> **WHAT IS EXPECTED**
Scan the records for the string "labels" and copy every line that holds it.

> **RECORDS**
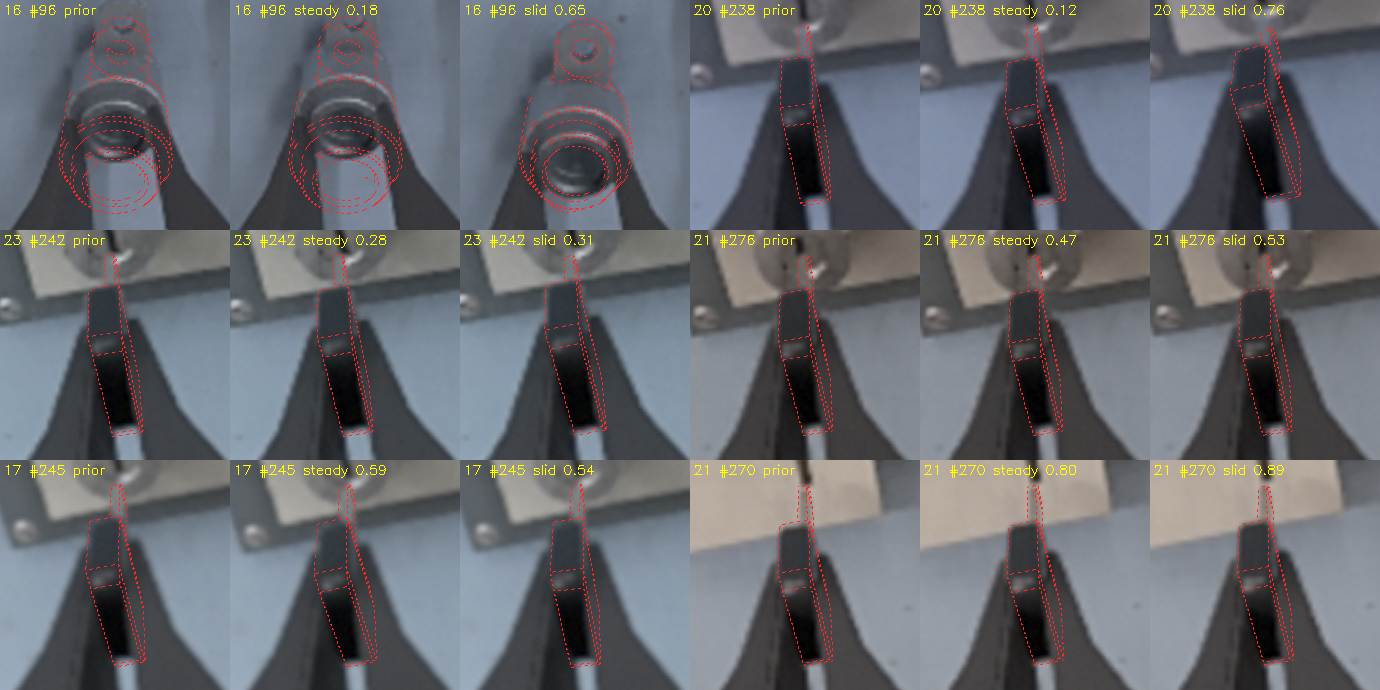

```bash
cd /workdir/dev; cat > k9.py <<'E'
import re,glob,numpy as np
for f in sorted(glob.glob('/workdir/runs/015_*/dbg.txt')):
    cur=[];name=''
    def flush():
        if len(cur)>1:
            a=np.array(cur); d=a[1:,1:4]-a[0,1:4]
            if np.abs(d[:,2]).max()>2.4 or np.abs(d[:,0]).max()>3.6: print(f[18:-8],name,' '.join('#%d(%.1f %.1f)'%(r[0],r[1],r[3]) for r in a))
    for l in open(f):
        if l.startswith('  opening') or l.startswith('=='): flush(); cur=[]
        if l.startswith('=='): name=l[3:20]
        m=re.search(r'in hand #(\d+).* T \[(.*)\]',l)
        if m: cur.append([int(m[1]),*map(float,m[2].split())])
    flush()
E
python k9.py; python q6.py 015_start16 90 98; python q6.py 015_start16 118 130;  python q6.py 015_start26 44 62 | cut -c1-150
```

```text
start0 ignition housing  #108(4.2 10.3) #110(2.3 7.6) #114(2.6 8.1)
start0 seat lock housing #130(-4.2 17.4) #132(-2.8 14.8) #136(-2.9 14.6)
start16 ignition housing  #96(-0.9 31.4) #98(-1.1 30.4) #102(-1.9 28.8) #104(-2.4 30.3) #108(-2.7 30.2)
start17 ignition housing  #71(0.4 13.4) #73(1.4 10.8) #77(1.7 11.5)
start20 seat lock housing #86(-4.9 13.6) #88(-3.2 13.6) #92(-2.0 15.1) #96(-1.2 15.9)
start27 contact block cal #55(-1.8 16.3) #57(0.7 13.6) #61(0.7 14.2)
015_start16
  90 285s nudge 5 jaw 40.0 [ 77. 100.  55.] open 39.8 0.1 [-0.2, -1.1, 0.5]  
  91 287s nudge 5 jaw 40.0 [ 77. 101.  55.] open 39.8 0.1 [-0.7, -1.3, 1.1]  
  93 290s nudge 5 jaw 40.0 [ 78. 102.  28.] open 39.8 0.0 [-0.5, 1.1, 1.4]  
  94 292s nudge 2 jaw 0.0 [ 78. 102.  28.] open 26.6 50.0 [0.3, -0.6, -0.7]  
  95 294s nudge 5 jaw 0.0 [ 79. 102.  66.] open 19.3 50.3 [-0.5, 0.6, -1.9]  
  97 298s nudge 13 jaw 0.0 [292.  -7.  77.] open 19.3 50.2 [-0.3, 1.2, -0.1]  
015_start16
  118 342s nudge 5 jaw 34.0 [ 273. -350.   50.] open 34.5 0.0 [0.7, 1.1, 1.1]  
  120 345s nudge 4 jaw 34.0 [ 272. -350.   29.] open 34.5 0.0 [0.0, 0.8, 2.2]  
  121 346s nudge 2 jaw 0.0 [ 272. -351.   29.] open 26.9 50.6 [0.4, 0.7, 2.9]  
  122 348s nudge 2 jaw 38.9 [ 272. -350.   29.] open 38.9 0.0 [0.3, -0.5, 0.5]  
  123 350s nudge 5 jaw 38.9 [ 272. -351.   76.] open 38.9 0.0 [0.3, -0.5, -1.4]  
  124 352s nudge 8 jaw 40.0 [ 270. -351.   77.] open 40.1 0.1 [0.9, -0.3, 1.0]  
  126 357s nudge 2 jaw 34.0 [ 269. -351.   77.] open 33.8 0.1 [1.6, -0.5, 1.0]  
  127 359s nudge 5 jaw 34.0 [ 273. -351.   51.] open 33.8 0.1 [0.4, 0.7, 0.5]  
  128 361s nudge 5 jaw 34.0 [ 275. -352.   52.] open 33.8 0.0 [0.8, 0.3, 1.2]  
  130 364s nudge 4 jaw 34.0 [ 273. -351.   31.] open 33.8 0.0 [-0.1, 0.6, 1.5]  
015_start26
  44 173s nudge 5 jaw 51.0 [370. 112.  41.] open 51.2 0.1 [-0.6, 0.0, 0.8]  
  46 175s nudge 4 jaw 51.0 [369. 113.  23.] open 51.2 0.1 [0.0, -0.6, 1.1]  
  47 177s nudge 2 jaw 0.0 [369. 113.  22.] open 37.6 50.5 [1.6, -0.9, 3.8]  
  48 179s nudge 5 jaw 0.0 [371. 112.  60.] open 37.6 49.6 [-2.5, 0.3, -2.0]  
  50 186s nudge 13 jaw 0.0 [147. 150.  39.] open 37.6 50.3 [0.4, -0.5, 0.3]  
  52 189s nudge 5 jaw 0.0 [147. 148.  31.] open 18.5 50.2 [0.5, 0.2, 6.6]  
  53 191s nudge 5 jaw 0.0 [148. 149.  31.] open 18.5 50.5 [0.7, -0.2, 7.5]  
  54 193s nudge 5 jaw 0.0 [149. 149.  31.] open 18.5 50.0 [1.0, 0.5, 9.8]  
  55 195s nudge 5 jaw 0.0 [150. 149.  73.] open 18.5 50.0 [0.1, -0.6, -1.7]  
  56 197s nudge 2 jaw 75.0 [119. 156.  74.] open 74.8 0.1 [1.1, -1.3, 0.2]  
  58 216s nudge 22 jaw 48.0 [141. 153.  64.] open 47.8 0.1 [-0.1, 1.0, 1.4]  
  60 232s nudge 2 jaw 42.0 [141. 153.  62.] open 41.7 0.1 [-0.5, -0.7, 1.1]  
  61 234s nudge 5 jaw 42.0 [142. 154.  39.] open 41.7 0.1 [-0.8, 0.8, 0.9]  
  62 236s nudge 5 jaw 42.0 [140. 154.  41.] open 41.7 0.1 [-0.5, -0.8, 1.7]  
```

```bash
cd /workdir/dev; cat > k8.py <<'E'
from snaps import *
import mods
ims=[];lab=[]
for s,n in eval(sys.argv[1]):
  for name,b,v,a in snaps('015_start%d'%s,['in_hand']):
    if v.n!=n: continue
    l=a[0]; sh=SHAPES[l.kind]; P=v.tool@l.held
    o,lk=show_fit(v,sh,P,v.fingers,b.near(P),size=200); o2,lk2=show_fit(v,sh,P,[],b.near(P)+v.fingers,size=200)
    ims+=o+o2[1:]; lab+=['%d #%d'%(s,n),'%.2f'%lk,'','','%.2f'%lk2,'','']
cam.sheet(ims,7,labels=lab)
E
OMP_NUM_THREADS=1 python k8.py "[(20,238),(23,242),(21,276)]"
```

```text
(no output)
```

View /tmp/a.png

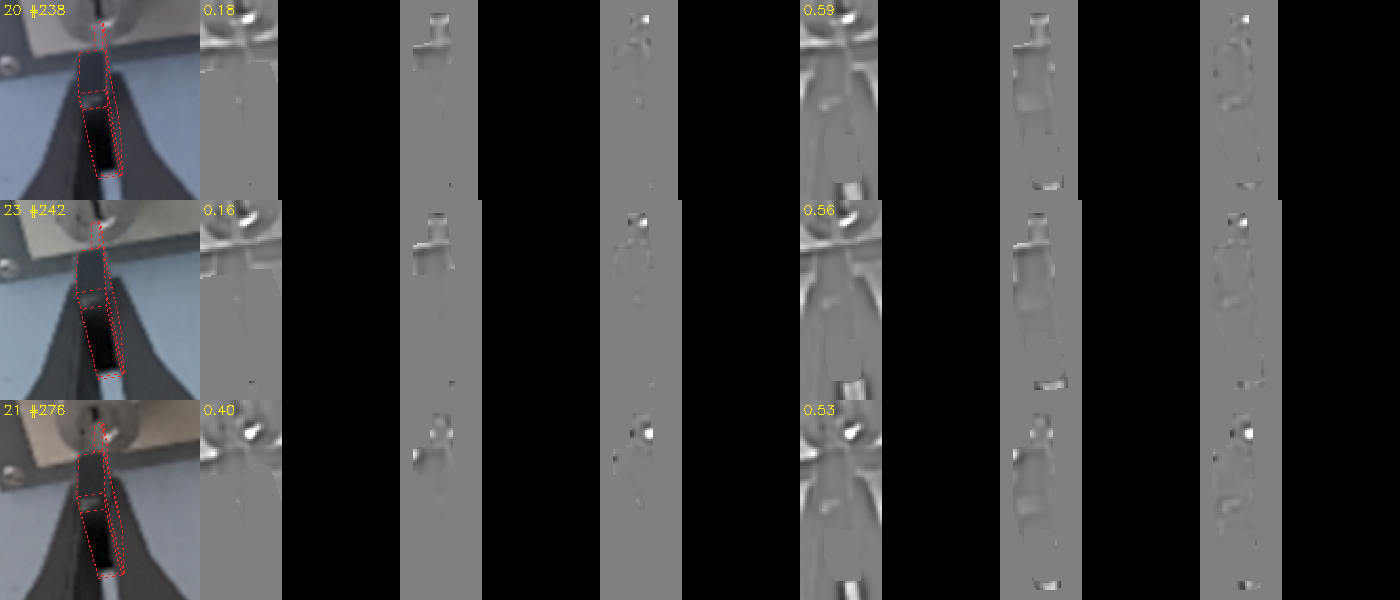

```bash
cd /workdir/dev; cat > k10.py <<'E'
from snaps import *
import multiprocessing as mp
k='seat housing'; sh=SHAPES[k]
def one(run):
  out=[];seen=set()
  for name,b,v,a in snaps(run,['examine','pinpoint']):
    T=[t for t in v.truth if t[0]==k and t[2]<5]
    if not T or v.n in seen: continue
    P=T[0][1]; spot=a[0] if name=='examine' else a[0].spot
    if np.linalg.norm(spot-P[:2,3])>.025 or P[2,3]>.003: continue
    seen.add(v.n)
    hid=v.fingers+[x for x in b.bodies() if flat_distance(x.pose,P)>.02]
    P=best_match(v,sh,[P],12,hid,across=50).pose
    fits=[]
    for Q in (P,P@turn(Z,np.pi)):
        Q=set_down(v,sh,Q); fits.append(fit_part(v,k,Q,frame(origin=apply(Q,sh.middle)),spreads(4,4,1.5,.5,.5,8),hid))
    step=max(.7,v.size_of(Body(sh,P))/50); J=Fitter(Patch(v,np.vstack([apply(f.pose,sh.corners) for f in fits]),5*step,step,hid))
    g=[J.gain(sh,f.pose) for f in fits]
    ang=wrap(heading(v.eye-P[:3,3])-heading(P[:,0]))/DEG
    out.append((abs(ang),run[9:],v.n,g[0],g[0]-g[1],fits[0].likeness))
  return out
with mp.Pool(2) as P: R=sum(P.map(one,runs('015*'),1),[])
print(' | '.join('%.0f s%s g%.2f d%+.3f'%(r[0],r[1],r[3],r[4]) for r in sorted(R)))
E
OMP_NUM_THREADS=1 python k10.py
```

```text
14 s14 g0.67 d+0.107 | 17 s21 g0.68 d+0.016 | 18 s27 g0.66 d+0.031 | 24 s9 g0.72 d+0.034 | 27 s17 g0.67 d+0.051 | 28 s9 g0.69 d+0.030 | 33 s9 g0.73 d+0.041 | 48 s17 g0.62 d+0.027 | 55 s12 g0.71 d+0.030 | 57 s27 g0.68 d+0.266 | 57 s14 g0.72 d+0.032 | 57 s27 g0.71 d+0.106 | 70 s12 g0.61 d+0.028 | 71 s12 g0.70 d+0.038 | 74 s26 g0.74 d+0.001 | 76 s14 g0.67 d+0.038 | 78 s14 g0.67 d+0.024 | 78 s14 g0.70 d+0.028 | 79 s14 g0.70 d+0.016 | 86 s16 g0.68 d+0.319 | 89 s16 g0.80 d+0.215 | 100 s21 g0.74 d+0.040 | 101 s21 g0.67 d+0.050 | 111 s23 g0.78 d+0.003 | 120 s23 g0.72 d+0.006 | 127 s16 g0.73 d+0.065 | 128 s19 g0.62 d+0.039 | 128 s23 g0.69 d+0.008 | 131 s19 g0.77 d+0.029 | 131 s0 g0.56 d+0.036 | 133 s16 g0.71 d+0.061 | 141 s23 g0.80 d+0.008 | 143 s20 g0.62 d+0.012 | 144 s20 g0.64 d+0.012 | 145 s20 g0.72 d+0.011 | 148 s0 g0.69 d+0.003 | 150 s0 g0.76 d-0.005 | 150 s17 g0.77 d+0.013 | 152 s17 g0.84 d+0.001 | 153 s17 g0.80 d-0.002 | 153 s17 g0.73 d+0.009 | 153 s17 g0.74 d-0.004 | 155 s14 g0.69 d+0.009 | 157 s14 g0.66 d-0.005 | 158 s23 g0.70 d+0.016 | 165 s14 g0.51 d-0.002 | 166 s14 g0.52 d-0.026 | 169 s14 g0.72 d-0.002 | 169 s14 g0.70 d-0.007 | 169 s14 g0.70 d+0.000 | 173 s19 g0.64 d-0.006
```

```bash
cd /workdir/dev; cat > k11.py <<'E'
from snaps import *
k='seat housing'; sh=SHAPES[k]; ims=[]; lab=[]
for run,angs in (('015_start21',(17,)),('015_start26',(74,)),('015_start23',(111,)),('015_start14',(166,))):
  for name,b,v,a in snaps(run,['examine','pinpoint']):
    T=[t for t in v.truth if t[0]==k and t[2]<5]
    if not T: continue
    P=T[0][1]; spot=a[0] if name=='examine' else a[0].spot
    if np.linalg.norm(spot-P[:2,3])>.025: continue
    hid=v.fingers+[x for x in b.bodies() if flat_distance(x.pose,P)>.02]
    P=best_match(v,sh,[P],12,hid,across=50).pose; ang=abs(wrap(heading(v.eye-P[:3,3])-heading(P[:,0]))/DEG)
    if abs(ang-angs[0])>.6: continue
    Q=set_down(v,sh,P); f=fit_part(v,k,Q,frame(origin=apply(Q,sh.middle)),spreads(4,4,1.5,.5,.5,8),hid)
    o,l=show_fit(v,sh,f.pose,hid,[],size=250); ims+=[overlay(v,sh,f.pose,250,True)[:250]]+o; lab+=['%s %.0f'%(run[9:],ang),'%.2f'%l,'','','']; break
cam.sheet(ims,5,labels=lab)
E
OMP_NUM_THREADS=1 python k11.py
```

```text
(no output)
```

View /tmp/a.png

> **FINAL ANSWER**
cam.sheet(ims,7,labels=lab)
cam.sheet(ims,5,labels=lab)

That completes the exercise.